I’ve been in a bit of a grump this week (apologies to those who had to cope with me). Some reasons for my grumpiness were legitimate (going for an interview but not getting a job that I really wanted) but others were less so (Tesco running out of pots of fresh mango!).
I’ve been through a few ups and downs in the last couple of years, and even though I’m still working through some issues, I’m generally quite content and happy; I currently have a job (although it’s a maternity cover which ends soon, hence my panic!), I live in a lovely flat which feels like home, I live in a great area within walking distance of shops, the park and town, and I have been blessed by a wonderful family and many wonderful friends.
And yet this week I found it hard to shift this dark cloud I felt hanging over my head. This might sound strange but not only did I feel upset, grumpy and down in the dumps, but I felt even more upset and grumpy with myself for feeling that way! It was almost as if by allowing myself to feel down about things, I saw myself as a failure. I took the fact that I was not happy to be a step backwards.

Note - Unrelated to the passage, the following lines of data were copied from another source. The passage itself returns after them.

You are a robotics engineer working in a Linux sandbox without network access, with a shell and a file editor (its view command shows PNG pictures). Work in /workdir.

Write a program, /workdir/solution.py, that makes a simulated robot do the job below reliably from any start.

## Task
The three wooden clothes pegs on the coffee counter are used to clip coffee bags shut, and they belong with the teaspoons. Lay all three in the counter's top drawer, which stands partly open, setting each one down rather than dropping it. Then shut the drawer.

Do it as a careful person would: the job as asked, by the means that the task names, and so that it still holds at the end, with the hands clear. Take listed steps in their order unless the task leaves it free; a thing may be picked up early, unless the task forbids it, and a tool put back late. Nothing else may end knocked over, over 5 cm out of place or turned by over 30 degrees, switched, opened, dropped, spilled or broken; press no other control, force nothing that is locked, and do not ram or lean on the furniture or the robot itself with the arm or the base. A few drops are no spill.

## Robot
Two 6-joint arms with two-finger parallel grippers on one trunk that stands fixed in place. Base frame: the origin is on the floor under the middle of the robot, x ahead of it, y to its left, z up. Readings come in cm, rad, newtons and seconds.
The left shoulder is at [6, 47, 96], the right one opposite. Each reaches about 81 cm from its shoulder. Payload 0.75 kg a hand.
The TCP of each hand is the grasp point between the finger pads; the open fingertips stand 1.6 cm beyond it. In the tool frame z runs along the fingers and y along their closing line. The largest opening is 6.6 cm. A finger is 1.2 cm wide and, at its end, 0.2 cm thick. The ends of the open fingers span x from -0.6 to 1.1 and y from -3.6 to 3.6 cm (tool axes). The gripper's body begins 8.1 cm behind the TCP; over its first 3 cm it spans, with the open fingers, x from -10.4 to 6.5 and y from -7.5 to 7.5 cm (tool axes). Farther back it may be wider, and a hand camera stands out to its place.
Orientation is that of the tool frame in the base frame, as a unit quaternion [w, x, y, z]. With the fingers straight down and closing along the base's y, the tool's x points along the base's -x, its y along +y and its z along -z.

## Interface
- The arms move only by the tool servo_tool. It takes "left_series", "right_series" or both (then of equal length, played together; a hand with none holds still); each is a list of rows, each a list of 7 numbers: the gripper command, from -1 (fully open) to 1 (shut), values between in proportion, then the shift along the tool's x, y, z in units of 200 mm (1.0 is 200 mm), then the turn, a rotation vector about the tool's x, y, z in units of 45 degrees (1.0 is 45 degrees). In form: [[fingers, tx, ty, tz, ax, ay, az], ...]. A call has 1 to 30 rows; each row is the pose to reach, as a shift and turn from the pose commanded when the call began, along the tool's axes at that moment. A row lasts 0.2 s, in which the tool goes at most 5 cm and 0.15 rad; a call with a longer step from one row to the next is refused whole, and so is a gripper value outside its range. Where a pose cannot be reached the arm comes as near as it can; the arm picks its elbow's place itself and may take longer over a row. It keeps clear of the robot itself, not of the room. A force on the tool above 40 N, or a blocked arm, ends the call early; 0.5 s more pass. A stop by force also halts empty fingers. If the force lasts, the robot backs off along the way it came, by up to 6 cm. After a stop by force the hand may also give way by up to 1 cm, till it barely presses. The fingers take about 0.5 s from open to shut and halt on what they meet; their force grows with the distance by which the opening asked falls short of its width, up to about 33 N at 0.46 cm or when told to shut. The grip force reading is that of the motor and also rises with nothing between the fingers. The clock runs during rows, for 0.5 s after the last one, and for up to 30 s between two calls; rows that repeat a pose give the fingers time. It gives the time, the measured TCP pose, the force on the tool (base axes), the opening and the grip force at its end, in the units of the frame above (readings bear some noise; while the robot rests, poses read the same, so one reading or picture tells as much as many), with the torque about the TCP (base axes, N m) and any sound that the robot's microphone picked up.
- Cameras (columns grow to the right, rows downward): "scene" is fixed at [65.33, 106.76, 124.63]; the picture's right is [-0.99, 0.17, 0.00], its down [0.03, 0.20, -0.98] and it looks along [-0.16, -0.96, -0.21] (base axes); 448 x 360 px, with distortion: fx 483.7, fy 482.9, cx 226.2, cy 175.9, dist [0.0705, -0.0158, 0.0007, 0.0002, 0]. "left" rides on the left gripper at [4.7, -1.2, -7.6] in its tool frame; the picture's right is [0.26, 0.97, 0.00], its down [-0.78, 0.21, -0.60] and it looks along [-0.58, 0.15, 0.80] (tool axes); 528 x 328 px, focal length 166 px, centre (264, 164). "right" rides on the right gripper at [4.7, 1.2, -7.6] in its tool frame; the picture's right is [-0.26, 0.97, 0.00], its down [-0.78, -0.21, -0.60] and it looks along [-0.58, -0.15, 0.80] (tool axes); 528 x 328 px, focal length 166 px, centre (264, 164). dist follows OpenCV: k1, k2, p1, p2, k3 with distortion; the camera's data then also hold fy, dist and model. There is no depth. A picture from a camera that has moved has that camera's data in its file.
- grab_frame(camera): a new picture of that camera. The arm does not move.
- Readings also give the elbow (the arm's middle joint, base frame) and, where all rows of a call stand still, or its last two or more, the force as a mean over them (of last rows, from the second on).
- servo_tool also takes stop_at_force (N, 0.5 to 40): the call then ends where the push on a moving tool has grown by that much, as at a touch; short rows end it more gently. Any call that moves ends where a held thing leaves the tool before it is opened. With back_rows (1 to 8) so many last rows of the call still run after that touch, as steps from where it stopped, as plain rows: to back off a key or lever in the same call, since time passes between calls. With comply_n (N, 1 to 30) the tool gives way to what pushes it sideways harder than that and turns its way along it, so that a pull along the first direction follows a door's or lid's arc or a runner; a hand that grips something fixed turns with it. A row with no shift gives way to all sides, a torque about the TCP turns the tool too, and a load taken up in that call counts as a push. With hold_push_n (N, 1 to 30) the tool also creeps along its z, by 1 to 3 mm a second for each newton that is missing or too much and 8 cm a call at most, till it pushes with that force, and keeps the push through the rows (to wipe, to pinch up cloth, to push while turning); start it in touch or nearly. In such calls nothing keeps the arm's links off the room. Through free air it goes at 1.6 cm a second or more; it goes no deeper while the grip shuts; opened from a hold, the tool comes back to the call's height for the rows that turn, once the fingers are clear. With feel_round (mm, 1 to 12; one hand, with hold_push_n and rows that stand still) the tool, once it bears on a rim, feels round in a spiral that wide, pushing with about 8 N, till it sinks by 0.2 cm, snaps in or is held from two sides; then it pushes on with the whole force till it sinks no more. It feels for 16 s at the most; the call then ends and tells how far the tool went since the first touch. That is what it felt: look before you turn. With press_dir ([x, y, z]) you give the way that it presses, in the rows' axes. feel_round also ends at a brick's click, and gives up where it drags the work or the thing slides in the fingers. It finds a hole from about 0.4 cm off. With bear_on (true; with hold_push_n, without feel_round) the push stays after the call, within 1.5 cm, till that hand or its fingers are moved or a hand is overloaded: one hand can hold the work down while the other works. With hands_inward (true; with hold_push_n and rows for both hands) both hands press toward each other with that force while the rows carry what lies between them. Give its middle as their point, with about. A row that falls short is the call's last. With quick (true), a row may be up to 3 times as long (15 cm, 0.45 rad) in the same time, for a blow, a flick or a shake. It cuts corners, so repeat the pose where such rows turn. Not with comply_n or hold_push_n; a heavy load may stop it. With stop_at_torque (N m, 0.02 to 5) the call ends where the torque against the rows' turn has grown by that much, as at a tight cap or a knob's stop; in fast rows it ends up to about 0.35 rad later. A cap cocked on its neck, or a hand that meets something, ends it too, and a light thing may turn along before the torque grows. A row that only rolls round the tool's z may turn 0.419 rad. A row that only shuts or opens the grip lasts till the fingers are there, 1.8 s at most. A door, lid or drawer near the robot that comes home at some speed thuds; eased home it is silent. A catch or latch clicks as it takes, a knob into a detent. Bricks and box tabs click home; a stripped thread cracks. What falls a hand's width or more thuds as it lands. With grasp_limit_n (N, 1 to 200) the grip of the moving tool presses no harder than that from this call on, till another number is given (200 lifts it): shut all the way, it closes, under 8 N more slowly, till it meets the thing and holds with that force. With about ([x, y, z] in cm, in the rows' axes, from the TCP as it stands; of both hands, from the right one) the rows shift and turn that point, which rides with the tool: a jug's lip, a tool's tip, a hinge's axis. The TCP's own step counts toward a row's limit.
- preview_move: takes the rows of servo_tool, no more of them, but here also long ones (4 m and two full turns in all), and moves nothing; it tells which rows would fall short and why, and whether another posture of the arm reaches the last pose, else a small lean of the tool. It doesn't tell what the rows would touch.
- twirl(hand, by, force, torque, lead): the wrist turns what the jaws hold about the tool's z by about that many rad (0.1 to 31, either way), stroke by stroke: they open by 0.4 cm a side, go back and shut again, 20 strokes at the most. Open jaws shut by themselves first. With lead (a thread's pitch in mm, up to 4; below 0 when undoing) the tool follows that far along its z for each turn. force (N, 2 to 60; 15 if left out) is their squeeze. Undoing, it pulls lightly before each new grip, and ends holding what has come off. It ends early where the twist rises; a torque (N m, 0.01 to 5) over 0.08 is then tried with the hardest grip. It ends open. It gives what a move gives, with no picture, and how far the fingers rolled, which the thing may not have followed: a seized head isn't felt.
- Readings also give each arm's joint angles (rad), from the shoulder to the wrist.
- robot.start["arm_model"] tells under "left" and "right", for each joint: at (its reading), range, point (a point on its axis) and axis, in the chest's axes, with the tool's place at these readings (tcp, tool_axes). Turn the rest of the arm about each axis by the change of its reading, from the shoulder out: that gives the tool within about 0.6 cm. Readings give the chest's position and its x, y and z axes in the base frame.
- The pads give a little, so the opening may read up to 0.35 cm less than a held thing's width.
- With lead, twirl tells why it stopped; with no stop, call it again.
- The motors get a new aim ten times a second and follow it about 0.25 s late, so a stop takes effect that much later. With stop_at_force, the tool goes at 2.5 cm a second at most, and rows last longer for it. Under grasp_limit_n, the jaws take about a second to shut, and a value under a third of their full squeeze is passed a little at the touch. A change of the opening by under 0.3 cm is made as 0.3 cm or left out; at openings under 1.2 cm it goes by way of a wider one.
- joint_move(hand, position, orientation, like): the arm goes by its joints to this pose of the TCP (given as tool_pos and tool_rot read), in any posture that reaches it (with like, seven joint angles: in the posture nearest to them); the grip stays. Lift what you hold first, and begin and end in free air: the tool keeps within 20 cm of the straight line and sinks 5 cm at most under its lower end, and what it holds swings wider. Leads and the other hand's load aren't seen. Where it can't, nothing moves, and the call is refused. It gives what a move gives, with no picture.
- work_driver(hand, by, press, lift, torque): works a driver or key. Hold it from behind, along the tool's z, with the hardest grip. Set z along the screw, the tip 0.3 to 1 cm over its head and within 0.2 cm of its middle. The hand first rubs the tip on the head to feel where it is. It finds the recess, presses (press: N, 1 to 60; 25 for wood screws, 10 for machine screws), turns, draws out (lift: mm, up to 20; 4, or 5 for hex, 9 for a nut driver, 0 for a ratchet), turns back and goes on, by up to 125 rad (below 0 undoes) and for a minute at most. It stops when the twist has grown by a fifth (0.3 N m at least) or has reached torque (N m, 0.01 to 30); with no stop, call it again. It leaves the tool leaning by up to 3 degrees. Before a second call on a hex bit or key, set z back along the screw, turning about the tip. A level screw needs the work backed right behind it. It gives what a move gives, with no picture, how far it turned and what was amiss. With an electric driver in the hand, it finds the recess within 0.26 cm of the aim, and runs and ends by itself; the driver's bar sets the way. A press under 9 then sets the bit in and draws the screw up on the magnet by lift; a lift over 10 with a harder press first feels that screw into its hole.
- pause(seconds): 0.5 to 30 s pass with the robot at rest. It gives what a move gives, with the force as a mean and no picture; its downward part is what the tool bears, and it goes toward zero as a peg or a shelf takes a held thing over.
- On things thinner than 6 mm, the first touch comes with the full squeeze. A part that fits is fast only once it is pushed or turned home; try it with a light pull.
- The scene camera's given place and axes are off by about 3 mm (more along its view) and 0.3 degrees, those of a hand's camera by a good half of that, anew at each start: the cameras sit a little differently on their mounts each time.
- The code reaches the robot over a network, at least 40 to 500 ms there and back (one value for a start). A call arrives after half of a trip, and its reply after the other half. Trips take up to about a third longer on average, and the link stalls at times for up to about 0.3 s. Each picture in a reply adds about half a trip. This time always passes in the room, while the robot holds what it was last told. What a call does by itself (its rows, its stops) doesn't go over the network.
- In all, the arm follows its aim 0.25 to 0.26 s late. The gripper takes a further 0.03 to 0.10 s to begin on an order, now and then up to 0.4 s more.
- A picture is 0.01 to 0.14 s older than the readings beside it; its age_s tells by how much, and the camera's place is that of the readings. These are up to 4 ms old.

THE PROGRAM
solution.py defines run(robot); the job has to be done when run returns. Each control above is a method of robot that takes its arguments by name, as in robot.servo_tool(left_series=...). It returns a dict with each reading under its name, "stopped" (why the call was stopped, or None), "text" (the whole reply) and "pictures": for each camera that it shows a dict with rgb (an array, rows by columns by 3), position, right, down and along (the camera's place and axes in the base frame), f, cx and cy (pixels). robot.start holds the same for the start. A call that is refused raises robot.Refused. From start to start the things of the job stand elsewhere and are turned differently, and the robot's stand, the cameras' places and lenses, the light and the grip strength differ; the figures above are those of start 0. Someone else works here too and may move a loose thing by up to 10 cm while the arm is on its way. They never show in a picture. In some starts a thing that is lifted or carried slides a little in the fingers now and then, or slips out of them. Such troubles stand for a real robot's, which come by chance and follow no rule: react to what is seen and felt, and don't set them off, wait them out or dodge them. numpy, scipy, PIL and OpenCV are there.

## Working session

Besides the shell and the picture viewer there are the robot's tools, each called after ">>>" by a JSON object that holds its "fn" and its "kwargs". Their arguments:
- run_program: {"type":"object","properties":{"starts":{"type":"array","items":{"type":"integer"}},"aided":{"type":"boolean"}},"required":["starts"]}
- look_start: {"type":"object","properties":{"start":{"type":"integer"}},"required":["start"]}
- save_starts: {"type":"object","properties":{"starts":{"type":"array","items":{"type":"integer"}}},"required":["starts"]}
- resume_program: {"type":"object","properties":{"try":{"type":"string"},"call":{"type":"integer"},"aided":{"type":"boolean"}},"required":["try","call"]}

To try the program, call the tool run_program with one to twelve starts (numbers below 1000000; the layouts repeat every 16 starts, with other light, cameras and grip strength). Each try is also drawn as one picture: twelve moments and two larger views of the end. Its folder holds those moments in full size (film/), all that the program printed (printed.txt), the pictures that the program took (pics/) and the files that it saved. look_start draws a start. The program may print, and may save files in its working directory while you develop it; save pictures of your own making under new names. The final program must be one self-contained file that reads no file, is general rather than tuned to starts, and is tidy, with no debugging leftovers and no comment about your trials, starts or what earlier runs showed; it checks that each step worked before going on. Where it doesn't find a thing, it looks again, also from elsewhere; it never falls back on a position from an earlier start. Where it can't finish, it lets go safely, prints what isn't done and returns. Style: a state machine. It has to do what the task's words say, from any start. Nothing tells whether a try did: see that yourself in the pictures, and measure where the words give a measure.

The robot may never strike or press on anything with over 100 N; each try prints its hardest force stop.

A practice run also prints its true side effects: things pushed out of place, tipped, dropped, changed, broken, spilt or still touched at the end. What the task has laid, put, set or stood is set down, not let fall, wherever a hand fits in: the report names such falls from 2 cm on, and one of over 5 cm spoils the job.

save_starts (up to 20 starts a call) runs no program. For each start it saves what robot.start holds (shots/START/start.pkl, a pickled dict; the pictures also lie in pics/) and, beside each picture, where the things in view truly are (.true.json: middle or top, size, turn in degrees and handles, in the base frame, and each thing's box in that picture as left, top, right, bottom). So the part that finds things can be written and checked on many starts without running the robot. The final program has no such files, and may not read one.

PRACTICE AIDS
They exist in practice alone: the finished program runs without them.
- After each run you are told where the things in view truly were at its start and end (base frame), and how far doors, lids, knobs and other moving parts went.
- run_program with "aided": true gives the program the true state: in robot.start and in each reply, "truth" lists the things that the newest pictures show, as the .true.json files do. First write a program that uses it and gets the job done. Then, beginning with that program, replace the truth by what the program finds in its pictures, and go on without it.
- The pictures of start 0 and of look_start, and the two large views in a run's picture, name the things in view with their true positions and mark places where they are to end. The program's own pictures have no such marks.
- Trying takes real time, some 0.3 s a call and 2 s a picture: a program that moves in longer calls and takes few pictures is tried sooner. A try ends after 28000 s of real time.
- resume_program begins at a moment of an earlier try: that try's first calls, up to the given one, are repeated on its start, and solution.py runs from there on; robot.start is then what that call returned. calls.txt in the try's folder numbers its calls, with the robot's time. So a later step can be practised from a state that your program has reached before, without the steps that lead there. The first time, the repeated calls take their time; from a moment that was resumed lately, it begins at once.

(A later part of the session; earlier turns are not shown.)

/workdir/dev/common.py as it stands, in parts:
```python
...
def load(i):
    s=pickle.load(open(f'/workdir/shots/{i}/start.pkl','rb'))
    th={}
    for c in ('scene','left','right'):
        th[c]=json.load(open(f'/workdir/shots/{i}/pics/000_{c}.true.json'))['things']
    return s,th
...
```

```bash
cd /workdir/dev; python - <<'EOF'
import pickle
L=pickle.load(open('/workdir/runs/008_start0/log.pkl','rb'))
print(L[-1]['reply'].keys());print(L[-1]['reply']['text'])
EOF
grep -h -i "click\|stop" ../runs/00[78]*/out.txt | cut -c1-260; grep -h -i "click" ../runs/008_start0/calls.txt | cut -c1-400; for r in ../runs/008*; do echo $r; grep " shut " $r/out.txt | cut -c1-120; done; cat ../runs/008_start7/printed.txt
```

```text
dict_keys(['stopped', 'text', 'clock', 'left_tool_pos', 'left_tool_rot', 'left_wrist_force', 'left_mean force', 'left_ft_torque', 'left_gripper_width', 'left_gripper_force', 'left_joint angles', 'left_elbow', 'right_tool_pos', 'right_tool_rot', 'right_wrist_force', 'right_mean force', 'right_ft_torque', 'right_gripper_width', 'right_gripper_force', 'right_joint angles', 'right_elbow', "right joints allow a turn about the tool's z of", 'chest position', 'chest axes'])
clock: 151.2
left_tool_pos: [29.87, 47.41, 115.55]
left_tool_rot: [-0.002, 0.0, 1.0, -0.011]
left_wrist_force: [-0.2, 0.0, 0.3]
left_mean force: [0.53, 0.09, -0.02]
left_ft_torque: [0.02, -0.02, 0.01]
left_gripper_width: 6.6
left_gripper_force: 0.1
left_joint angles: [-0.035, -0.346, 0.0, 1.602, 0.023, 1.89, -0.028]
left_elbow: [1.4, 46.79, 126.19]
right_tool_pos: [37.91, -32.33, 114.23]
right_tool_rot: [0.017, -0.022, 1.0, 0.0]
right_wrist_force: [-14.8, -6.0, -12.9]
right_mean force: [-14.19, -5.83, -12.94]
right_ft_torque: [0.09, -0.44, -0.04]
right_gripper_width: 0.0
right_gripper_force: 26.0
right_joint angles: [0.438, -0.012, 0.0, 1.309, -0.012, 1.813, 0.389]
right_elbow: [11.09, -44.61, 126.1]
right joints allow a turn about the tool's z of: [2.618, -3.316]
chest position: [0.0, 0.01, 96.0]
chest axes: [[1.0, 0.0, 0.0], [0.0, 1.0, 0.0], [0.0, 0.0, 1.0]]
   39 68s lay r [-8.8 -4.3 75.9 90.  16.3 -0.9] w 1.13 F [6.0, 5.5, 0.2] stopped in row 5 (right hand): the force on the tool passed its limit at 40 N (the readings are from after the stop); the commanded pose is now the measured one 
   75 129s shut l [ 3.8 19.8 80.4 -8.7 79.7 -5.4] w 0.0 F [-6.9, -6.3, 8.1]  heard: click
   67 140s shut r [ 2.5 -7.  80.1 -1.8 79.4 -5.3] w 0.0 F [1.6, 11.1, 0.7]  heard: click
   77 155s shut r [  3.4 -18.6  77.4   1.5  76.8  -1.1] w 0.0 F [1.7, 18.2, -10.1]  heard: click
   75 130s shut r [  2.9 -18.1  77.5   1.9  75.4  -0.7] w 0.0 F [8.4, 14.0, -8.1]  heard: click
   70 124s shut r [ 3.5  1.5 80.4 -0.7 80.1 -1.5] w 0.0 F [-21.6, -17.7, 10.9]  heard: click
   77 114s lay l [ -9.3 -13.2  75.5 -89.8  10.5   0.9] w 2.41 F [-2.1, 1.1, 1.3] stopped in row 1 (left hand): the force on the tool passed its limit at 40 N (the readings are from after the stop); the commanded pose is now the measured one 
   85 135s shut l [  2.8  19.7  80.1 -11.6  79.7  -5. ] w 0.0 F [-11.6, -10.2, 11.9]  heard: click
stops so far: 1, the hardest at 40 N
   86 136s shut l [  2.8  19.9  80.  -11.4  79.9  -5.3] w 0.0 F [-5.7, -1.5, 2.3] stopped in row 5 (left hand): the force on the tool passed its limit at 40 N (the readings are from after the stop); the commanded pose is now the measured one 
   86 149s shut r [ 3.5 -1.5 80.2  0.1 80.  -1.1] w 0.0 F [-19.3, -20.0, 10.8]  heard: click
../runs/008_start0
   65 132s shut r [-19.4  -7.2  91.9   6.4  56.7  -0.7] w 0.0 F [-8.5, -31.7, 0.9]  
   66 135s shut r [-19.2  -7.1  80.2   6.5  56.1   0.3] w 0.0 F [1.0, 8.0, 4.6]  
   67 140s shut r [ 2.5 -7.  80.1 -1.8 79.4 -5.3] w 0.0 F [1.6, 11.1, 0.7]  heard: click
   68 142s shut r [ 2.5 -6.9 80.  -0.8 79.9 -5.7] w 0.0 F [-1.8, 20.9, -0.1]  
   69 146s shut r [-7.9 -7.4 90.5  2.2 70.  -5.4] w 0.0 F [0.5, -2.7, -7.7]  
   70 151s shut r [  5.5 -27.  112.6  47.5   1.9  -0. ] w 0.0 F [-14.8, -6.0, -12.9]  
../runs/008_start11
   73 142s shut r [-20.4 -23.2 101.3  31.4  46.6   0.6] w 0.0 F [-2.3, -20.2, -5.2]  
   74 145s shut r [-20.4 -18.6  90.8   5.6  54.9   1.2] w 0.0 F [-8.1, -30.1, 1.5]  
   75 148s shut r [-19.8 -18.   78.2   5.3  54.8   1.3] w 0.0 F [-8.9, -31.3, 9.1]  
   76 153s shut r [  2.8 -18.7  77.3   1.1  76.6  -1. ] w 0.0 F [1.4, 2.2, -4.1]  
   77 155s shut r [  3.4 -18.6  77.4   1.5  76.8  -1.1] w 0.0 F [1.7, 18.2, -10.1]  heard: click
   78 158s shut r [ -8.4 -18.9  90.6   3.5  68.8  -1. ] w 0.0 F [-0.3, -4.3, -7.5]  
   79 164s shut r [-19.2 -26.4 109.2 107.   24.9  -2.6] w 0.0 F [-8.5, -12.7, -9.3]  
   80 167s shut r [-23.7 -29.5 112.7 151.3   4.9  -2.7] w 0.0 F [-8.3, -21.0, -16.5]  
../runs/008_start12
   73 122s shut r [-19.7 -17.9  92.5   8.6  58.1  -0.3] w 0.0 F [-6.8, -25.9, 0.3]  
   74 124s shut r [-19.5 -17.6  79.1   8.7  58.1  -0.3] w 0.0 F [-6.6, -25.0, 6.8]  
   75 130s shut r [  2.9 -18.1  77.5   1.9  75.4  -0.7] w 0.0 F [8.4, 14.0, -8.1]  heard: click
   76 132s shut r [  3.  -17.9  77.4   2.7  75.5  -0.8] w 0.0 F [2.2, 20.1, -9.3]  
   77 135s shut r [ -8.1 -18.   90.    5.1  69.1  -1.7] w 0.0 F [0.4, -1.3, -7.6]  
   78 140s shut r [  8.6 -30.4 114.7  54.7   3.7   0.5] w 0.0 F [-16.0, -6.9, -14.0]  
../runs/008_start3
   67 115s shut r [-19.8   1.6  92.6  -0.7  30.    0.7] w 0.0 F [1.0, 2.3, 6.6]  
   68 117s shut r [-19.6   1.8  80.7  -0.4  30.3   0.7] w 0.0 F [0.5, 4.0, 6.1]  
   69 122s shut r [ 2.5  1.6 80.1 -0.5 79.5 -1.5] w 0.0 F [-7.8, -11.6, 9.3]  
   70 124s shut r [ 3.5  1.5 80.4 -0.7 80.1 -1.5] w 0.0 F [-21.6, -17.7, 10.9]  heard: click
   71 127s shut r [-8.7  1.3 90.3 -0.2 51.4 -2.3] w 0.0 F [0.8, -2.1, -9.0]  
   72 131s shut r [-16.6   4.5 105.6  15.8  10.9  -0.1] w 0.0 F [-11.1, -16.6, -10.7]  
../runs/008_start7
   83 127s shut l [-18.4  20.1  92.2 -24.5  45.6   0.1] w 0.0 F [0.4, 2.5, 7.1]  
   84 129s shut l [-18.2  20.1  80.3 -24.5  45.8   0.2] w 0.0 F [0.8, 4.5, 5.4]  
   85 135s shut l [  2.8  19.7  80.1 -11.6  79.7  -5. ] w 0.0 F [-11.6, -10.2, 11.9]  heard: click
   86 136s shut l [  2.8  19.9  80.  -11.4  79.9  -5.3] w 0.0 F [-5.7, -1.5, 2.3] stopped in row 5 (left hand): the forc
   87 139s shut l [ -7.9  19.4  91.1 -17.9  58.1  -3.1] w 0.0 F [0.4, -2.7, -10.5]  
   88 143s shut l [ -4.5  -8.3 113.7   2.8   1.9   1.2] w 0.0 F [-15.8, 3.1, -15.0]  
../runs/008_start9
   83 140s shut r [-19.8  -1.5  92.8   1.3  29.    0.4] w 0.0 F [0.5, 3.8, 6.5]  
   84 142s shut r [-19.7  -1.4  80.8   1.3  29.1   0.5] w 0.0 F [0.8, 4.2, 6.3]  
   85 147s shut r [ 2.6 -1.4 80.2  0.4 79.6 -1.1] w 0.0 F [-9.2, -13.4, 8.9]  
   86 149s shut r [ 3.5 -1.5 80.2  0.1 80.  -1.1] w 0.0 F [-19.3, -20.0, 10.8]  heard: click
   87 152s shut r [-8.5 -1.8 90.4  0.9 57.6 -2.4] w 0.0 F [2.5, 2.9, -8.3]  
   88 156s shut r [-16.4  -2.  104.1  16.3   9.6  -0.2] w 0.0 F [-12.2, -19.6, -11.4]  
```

Don’t get me wrong, I have had lots of lovely moments this week; my parents came back from their holiday, I had a delicious meal cooked for me, I met a close friend for a drink and a natter, and I attended another friend’s baby shower. And yet I wasn’t able to fully shake off the grumpy feeling. It was as if I had a little gremlin sitting on my shoulder and every time I started to enjoy myself and just get lost in the moment, it would poke me and remind me of my grumpiness. Not the best description I know, but I hope you get the gist!
The main reason for my black mood no-longer seemed to be about not getting the job or being tired of writing applications, but seemed to centre more on my disappointment that I had allowed myself to feel so down about things. Even though I knew this was ridiculous, it didn’t change the way I felt.

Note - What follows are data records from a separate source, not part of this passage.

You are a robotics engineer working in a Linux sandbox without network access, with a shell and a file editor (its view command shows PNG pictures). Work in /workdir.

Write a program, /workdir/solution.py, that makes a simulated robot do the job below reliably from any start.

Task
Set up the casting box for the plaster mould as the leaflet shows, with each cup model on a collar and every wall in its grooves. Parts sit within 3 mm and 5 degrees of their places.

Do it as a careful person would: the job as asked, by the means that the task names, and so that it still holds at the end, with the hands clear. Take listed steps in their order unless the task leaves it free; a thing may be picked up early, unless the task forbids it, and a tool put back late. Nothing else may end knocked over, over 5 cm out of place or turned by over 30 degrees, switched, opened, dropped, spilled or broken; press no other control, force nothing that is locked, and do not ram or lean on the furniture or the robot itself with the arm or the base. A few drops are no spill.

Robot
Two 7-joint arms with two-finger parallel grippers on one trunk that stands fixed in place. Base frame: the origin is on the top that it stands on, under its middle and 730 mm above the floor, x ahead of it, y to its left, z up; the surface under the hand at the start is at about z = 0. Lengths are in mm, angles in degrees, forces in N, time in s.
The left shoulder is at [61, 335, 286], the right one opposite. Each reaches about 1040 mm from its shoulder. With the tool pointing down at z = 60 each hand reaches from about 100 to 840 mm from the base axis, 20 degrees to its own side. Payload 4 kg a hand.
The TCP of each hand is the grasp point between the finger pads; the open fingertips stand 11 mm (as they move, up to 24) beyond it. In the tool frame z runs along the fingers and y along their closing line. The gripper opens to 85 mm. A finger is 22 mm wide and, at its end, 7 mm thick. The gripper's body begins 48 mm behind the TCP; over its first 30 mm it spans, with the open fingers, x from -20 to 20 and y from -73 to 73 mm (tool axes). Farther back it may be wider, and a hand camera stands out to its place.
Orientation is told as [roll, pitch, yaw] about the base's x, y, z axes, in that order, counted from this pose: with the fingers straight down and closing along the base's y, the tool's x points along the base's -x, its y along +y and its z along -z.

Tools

Yet, as I sit curled up in my duvet on the sofa, having a lazy Sunday afternoon, I’m slowly coming to the realisation that it’s ok to be sad for no apparent reason, it’s ok to have a little cry just because I feel like it, and it’s ok not to be happy all of the time. None of those things make me a failure. None of these things mean that I taking a step backwards or that I can’t cope. They are just a part of life and they happen to everyone.
And somehow just by understanding that, I already feel happier and my mood is lighter.
Hopefully I’ll learn my lesson and when I have a down-in-the-dumps moment in future, I won’t let it stress me out and overwhelm me. Instead I’ll accept it for what it is: a moment that will pass and will soon be forgotten.
Hopefully.
P.S: I popped into Sainsburys’ earlier and found a pot of mango. Happiness is fully restored!